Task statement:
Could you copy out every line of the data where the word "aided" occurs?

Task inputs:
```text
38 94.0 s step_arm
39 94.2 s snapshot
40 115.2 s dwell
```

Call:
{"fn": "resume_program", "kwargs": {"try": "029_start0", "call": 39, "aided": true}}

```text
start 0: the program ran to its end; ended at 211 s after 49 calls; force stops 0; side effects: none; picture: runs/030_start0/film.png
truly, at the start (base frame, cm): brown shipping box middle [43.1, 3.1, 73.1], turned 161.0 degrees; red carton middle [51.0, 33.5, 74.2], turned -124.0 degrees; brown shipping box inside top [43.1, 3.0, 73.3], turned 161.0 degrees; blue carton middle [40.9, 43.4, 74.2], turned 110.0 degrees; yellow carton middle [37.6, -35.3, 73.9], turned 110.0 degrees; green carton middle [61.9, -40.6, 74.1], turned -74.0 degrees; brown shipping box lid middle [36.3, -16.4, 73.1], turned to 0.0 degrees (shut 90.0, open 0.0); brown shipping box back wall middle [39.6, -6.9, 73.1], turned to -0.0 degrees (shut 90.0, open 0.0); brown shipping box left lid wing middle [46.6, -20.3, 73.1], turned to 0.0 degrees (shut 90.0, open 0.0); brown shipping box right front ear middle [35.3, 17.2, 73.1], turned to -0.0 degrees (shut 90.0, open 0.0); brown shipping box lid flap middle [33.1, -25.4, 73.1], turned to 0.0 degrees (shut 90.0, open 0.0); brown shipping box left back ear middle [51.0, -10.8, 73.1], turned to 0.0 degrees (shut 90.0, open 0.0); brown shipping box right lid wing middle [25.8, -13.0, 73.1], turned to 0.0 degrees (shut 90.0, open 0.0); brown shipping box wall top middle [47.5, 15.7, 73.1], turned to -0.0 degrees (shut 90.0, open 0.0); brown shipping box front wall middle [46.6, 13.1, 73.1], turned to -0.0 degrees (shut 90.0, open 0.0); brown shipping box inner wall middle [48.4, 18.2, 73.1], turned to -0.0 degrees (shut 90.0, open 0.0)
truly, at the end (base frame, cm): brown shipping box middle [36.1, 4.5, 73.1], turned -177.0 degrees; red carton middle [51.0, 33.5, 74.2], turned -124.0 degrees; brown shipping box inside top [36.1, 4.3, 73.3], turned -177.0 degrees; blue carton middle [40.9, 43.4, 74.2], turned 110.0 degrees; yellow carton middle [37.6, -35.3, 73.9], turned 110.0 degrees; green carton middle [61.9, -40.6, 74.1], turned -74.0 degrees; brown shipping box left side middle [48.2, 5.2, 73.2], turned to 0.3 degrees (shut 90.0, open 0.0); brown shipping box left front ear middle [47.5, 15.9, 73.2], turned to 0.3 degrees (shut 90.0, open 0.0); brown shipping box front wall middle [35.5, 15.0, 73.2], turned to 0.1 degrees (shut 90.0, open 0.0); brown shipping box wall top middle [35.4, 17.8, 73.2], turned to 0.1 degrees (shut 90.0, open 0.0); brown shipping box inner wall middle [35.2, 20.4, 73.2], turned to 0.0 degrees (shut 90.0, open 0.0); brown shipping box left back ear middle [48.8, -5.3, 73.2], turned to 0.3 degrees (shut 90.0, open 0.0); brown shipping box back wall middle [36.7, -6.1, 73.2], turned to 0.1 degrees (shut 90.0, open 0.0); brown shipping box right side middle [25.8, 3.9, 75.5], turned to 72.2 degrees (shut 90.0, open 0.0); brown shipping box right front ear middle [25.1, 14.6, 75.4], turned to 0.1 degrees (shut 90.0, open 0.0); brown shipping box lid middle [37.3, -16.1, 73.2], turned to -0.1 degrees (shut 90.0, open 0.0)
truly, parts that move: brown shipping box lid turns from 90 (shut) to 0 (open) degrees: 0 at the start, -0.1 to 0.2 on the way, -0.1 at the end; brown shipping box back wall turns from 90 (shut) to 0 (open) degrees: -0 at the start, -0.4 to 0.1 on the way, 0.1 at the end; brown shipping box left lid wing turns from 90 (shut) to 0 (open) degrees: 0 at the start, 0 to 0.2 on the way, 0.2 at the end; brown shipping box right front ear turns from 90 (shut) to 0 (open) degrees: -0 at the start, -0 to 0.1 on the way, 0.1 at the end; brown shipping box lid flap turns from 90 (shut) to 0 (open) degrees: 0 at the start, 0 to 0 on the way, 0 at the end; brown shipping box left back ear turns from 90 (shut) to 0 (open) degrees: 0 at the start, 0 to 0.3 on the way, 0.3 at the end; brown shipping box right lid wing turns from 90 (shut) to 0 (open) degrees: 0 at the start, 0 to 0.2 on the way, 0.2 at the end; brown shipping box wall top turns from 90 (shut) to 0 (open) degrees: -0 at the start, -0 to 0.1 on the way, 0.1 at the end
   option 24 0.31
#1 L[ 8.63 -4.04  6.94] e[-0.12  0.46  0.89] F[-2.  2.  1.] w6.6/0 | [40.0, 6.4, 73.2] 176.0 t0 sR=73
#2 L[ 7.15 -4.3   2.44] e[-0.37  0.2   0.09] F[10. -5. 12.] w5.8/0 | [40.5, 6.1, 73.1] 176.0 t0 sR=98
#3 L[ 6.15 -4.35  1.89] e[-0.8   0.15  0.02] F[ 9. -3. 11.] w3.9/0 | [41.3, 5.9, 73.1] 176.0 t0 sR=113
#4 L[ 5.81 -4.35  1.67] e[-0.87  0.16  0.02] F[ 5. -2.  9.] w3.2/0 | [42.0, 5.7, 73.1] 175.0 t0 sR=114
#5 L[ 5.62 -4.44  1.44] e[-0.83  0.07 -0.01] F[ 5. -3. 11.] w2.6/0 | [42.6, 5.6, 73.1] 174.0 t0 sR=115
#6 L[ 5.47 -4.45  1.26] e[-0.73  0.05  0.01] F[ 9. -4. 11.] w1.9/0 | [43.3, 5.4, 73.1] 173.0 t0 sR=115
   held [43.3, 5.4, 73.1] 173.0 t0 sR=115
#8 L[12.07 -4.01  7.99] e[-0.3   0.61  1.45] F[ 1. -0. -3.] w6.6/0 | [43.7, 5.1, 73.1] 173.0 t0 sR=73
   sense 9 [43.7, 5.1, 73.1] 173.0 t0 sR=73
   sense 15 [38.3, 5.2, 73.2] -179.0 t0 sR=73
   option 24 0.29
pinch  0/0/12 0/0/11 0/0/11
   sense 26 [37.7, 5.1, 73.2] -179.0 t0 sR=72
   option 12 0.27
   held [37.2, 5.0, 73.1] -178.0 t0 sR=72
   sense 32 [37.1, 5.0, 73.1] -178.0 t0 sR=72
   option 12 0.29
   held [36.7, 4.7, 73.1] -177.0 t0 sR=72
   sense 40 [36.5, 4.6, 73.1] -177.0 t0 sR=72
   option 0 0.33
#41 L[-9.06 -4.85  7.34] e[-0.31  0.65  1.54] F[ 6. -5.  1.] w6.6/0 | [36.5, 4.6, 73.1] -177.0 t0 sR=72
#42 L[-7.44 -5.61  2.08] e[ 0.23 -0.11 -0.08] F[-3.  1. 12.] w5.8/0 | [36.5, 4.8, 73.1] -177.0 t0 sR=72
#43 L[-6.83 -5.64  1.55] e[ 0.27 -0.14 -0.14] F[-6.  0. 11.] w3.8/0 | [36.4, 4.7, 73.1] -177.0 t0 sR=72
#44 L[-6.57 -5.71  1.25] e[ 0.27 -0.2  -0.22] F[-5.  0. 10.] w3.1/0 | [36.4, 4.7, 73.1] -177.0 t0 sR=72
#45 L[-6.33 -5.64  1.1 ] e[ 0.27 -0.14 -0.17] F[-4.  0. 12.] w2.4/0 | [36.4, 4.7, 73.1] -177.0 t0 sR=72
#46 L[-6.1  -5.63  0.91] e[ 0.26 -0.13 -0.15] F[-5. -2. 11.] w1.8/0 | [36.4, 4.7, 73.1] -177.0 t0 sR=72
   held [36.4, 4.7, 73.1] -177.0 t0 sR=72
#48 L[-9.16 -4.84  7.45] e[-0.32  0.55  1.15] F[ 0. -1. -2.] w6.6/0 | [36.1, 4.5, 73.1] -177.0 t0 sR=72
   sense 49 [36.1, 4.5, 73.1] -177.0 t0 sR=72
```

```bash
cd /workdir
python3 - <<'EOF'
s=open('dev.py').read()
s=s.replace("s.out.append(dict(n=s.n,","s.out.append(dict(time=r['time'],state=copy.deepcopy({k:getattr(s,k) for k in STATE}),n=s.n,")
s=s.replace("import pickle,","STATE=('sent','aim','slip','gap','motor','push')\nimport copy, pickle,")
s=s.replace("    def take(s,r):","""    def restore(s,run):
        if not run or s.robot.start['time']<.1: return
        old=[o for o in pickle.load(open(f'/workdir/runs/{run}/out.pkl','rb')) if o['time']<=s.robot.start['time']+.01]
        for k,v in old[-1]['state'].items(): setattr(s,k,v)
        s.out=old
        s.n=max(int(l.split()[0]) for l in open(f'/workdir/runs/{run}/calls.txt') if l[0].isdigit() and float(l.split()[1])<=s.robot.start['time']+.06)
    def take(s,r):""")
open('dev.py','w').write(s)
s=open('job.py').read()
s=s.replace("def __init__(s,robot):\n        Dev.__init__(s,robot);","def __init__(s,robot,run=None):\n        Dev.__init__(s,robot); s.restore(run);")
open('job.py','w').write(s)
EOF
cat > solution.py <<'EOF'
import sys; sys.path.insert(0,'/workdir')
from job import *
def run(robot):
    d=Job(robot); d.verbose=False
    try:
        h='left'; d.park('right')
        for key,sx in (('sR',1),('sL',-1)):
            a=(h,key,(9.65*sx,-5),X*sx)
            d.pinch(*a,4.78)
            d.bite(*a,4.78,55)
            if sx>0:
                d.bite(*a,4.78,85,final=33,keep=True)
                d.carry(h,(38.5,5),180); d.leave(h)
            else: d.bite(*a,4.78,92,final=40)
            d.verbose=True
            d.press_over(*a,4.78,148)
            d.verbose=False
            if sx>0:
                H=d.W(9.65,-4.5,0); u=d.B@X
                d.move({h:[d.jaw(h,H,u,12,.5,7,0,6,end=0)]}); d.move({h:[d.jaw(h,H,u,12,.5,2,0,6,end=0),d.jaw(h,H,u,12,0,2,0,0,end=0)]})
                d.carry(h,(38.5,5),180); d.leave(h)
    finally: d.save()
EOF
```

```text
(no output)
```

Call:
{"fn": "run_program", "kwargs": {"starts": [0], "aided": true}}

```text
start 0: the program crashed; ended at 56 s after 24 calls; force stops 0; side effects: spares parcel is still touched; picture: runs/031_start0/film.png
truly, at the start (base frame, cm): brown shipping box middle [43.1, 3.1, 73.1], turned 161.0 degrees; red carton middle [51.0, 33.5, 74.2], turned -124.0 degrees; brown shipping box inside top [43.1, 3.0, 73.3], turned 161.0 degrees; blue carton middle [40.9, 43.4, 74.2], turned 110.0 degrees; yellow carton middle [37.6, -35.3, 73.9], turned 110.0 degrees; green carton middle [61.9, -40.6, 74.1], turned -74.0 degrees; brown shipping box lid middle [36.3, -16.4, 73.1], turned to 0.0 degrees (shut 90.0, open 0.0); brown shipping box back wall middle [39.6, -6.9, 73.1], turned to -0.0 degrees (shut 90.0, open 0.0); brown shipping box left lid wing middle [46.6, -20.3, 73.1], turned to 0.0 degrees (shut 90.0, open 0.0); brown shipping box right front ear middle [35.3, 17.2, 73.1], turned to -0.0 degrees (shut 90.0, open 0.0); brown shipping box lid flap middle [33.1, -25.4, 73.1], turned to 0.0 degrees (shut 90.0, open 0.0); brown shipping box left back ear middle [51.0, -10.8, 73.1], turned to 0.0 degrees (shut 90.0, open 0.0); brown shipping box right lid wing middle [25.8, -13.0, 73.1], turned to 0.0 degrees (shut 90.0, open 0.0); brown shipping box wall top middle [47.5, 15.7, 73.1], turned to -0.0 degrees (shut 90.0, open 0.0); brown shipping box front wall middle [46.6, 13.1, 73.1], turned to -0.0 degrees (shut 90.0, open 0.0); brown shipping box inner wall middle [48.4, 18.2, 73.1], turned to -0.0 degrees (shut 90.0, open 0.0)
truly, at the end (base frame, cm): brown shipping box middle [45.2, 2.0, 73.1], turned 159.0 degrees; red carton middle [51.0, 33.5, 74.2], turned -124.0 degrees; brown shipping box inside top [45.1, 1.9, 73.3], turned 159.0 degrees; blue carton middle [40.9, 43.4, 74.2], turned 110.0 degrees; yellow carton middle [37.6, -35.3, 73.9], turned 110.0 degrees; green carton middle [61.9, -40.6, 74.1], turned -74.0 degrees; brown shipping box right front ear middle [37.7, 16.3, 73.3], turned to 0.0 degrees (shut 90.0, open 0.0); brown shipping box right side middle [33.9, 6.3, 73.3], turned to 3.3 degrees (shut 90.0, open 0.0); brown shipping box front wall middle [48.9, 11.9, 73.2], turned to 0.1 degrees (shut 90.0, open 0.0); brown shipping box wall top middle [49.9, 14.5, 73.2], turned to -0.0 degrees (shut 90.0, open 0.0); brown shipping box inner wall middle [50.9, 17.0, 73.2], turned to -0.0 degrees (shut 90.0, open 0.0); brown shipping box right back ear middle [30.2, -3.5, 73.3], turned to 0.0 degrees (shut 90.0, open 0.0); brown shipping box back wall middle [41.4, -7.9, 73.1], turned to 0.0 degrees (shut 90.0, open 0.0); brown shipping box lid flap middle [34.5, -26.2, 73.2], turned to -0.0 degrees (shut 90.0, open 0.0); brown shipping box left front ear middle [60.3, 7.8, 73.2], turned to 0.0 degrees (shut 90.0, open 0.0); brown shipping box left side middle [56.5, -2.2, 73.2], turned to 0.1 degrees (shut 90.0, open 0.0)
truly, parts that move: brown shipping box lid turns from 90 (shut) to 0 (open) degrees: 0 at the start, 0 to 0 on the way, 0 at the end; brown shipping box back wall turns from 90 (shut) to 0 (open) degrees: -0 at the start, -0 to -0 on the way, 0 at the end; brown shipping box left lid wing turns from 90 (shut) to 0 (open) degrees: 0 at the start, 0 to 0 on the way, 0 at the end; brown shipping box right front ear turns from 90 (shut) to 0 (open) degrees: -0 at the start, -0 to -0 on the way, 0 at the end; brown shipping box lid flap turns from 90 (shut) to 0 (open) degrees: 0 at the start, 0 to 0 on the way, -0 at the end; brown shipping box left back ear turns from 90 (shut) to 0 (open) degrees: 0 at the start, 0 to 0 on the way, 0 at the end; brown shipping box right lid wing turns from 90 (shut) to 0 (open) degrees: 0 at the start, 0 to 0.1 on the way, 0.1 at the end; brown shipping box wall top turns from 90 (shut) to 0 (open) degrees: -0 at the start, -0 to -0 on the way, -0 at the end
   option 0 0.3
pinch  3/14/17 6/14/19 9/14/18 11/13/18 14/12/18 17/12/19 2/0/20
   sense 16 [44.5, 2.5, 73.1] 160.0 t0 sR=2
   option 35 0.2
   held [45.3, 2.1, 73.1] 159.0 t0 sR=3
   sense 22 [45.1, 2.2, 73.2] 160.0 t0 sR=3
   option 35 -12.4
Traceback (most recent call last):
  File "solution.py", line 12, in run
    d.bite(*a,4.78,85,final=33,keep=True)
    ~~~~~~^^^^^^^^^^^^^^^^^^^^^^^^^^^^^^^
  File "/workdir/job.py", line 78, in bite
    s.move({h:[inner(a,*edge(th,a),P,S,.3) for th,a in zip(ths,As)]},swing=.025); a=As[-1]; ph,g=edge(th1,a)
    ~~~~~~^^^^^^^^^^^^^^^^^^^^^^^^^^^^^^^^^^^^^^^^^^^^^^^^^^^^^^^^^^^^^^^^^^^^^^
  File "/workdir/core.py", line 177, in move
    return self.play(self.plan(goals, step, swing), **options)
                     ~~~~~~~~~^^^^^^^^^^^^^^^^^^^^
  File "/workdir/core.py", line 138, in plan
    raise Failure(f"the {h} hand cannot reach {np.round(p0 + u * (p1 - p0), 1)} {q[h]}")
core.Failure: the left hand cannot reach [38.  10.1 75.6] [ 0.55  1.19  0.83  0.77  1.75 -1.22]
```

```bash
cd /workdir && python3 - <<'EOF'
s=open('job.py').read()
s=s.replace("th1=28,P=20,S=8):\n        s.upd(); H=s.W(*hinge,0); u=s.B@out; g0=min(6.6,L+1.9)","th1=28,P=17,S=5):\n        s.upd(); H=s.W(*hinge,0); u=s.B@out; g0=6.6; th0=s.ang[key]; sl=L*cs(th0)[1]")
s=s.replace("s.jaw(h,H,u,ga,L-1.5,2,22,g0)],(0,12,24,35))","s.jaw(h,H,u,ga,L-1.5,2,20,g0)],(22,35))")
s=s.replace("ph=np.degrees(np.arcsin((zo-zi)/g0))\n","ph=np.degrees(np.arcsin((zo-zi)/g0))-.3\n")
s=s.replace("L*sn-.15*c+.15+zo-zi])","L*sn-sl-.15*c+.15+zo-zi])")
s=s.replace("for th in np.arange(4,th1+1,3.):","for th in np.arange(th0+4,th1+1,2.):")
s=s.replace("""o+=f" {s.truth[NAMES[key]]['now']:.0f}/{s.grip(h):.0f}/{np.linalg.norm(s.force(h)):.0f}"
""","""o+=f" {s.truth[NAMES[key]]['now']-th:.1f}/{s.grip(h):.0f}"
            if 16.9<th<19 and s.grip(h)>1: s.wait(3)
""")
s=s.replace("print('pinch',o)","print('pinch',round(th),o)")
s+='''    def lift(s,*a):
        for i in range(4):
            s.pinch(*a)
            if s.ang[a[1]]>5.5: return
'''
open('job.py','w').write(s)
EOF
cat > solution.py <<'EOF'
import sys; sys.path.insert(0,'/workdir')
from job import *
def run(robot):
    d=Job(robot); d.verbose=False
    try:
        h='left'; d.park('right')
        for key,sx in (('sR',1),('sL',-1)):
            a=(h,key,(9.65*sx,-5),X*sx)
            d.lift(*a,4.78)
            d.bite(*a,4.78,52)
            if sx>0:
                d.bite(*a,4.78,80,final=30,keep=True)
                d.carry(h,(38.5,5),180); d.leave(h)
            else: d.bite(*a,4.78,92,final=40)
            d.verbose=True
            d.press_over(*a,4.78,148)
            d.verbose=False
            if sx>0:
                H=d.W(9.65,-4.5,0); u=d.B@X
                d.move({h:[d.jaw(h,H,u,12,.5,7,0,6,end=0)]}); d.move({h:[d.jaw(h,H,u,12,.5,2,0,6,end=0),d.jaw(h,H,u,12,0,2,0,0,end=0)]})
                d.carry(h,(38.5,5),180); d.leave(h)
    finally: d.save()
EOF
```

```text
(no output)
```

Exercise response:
{"fn": "resume_program", "kwargs": {"try": "029_start0", "call": 39, "aided": true}}
{"fn": "run_program", "kwargs": {"starts": [0], "aided": true}}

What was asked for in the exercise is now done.